'Good Loser' Nadal Vows to Carry On Despite Four Successive Losses

'Good Loser' Nadal Vows to Carry On Despite Four Successive Losses
File- AP Photo
'Good Loser' Nadal Vows to Carry On Despite Four Successive Losses

Rafael Nadal insisted he has no intentions of quitting tennis despite slumping to a fourth successive Wimbledon humiliation.

The 29-year-old Spaniard, who was Wimbledon champion in 2008 and 2010 and runner-up in 2006, 2007 and 2011, was humbled 7-5, 3-6, 6-4, 6-4 by dreadlocked German Dustin Brown, the world number 102, in the second round.

Brown, who once was so short of cash that he travelled to tournaments in a camper van, hit 13 aces and 58 winners on the back of a free-hitting, serve-and-volley barrage.

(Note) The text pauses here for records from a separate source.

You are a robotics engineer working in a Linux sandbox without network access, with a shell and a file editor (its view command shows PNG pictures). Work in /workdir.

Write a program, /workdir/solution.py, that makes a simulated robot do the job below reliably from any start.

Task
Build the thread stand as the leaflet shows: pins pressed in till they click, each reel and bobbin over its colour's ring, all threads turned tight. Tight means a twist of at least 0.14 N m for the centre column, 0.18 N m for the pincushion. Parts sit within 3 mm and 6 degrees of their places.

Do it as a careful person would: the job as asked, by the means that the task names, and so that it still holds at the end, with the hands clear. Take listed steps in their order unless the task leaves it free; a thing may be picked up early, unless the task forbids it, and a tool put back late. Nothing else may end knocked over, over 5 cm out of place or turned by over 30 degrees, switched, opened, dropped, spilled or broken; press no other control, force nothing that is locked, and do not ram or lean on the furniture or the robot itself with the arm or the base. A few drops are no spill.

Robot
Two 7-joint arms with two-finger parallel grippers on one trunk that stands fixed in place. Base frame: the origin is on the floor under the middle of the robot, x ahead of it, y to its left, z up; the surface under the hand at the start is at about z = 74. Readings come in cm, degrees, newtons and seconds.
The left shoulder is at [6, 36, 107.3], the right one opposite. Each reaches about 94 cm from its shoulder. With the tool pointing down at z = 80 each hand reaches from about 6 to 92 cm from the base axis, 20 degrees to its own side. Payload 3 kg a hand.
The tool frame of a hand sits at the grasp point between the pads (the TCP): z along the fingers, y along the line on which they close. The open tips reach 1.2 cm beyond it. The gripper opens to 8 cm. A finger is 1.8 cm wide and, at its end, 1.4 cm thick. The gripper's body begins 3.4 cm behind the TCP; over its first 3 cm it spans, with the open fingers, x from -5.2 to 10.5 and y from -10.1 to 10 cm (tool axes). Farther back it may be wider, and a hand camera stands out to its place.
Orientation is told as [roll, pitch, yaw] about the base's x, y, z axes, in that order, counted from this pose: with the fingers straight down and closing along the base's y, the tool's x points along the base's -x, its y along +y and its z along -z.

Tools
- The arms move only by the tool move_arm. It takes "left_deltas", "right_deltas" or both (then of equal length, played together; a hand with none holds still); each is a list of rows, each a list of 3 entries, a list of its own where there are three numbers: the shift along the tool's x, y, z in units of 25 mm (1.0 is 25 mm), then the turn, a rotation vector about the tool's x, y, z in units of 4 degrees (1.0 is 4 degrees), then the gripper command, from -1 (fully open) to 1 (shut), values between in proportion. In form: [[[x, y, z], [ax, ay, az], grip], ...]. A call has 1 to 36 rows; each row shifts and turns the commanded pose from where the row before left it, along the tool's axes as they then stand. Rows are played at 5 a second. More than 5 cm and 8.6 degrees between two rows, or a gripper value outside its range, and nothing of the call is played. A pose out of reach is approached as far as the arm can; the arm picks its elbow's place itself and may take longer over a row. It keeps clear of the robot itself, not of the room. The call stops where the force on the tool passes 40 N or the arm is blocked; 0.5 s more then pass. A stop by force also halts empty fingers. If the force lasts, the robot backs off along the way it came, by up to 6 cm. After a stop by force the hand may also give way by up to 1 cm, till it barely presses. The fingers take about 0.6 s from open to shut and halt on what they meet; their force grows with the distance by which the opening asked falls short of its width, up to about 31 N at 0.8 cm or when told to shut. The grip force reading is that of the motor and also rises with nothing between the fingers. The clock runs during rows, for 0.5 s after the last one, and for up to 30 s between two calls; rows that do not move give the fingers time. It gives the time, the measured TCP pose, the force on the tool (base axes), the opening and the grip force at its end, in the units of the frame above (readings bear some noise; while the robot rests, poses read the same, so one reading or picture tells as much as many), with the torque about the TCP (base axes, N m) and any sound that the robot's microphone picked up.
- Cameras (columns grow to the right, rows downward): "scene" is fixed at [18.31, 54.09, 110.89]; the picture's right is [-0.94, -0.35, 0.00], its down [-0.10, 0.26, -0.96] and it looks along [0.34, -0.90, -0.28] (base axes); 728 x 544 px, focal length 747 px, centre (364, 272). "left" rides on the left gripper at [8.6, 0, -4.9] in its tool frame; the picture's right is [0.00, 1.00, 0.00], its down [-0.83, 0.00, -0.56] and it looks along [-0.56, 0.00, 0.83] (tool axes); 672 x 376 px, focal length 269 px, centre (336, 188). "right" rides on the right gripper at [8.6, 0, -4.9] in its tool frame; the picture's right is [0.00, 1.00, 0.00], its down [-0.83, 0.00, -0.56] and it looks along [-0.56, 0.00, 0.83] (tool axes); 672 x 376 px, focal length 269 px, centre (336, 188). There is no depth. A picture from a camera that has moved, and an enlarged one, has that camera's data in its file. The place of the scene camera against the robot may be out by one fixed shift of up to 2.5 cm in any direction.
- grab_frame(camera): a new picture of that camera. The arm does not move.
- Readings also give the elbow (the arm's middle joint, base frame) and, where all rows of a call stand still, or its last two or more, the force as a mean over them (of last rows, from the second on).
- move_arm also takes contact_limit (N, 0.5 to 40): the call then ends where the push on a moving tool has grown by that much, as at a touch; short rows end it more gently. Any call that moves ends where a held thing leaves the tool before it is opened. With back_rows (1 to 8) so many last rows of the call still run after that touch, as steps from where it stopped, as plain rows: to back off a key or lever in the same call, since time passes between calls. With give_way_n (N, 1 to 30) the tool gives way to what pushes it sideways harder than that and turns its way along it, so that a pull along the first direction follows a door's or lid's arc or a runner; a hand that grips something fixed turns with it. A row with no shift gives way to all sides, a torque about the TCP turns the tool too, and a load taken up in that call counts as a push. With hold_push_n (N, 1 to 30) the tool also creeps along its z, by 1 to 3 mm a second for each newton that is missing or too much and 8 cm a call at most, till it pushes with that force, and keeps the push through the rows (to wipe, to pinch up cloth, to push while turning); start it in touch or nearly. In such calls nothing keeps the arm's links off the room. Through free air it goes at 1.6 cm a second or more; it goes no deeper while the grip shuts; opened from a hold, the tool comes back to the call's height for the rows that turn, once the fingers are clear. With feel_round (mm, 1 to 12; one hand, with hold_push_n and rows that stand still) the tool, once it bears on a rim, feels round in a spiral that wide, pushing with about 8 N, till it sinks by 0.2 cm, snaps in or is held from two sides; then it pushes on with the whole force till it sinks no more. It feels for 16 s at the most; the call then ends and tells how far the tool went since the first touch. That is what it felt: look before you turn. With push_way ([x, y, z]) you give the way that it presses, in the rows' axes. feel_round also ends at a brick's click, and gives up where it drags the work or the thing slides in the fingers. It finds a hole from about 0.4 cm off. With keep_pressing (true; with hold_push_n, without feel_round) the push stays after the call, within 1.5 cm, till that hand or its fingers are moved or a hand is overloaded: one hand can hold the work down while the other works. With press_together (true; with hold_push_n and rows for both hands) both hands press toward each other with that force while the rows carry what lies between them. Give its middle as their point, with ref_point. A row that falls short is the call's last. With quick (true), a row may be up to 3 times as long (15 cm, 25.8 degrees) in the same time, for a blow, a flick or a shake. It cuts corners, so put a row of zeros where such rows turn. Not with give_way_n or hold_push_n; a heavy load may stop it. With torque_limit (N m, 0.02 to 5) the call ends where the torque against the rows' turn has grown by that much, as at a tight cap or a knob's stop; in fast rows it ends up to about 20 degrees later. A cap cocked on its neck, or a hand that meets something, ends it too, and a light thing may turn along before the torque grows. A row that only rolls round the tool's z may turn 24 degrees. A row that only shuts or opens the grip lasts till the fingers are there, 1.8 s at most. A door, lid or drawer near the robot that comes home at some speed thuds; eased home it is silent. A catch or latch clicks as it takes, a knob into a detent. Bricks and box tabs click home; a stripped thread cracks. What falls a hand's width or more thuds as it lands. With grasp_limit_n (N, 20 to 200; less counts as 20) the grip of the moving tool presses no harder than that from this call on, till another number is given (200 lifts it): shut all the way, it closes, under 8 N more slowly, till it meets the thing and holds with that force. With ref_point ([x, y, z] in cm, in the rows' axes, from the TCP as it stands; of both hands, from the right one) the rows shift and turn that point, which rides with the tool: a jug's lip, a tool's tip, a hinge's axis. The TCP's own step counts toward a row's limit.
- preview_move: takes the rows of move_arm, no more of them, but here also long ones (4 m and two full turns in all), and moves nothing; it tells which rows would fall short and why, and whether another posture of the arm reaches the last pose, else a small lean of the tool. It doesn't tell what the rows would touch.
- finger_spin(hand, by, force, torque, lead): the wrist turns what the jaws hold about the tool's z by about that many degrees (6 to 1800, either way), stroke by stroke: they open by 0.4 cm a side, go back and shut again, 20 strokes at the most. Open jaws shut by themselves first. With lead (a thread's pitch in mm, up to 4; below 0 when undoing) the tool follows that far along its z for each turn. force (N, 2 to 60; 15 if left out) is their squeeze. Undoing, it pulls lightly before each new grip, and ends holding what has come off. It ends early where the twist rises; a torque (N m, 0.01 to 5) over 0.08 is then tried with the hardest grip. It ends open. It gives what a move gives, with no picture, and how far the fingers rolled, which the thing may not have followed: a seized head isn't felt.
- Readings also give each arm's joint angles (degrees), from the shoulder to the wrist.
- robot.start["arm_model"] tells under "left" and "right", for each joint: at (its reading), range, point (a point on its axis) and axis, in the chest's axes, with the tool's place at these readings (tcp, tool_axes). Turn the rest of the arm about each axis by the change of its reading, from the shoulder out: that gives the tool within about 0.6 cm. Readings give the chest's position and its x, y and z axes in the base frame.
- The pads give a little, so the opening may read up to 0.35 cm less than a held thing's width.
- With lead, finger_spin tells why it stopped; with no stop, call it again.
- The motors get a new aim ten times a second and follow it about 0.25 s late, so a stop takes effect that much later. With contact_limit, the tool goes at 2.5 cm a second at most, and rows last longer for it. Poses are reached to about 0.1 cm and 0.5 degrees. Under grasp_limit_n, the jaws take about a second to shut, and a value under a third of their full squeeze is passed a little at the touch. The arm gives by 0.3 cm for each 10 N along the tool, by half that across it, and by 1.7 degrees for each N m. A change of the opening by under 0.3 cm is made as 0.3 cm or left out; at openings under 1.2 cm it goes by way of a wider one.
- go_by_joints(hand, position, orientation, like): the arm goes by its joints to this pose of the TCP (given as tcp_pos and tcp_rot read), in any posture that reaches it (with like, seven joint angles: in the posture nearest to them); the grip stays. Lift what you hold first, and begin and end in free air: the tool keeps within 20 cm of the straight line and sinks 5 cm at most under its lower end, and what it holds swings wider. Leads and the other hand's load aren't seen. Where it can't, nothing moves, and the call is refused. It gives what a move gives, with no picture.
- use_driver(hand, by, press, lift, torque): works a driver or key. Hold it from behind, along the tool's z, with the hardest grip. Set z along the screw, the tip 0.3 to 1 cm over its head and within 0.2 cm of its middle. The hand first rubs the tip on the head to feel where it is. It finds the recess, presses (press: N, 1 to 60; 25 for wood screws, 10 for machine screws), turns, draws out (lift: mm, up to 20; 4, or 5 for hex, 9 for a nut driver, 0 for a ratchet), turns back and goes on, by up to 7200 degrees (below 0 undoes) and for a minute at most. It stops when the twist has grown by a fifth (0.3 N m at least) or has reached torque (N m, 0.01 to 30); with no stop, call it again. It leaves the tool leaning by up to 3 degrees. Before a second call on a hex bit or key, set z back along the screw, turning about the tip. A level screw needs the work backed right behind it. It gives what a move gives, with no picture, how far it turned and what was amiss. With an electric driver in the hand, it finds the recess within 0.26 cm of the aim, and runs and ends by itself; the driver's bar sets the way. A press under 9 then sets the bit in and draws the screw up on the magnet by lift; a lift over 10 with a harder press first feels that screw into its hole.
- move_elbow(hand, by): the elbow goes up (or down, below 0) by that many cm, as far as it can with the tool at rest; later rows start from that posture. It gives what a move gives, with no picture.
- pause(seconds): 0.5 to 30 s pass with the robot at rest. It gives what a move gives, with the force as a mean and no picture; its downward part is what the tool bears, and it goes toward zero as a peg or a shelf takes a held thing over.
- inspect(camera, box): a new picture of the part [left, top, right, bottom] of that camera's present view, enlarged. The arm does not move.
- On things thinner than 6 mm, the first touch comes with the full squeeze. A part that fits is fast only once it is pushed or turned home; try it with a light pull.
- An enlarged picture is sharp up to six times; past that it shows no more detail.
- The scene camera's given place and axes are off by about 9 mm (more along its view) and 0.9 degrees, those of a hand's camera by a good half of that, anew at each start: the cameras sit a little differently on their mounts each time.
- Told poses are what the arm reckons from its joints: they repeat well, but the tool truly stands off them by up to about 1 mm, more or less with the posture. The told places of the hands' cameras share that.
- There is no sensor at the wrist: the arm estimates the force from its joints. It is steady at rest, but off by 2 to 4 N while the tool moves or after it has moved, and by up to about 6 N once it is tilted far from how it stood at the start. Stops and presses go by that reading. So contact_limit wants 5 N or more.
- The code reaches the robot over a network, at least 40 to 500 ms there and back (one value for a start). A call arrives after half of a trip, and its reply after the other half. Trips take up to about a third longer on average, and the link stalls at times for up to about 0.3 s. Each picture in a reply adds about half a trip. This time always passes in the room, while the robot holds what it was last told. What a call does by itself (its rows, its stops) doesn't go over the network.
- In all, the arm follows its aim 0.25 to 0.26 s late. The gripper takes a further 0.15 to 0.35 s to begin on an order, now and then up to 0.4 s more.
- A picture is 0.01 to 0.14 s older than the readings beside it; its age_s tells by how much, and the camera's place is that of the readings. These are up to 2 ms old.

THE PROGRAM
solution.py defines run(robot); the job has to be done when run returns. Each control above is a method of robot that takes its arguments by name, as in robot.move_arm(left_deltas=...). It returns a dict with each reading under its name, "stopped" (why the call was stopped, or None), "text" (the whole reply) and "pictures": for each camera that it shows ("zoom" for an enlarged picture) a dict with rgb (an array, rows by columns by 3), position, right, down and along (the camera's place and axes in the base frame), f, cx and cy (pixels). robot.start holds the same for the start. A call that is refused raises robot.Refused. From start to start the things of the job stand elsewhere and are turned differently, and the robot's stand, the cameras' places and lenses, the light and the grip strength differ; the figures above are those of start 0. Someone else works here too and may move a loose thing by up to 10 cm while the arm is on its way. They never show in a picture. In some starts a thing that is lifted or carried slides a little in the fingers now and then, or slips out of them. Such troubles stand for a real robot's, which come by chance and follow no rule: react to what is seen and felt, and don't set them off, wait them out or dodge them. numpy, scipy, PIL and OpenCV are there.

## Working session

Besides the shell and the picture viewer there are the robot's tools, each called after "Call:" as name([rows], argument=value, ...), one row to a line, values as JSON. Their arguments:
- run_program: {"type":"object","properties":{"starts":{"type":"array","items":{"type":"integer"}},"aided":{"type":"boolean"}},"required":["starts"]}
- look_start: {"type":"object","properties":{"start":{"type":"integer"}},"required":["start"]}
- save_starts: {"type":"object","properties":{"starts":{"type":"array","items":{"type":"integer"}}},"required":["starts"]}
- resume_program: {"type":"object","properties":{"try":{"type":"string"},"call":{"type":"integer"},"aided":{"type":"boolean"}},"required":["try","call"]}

It was 29-year-old Nadal's first ever defeat to a qualifier at a Grand Slam and came in the aftermath of losing his French Open crown where he had been champion nine times.

Thursday's loss followed his 2012 second round exit to world 100 Lukas Rosol, a first round beating by the 135-ranked Steve Darcis in 2013 and last year's fourth round defeat to Nick Kyrgios, who was at 144.

But the 14-time Grand Slam winner and former world number one vowed to fight on in an effort to restore his reputation as the sport's most feared competitor.

"So I lost. Sad today for that, obviously," said Nadal, who came into the tournament ranked at 10, his lowest in a decade.

"But that's sport. Good moments, bad moments. Obviously today is a bad moment for me. I just need to accept these kind of things can happen. I did that all my career.

"I will keep going. It's not the end. Life continues and my career, too. I have to keep going and working more than ever to try to change that dynamic."

This year, Nadal has looked a shadow of the player he once was.

He missed the defence of his US Open title in 2014 due to a wrist injury and then underwent an appendectomy, shutting down most of the second half of the year.

He lost at the French Open for only the second time in his career last month, knocked out in the quarter-finals by Novak Djokovic after arriving in Paris having failed for the first time to have won a European clay-court title.

Nadal bounced back with the Stuttgart grass-court crown but that was followed by a meek, first round exit to Alexander Dolgopolov at Queen's.

He's been at a career crossroads before -- his defeat by Darcis at Wimbledon in 2013 was followed just three months later by his second US Open title.

Despite that evidence, Nadal knows that a third Wimbledon crown may be beyond him especially with the grass courts proving the most demanding of all the surfaces on his troublesome knees.

"2012 and 2013, I was not ready to compete well. Last year and this year, no problems at all with my knees. So I was ready to compete. I lost. I don't know if I will be back to the level of 2008 or 2010 or 2007 or 2006 or '11."

Nadal says that come what may, he will always be proud of his Wimbledon record.

"My motivation is try to be back to that level. I am going to keep working on that. If I don't make that happen, well I played five times here, had the trophy back home two times, so is not bad."

"I am a good loser. When I am not that good, I always accept. I never considered myself that good to not accept when somebody's better than me."

Nadal, widely-respected for his humility and graciousness on tour, still found time for humour despite his dark mood.

When asked if he intended to stay in London, he replied: "I don't have more work here in London, so if you want to use the house, it's going to be free tomorrow.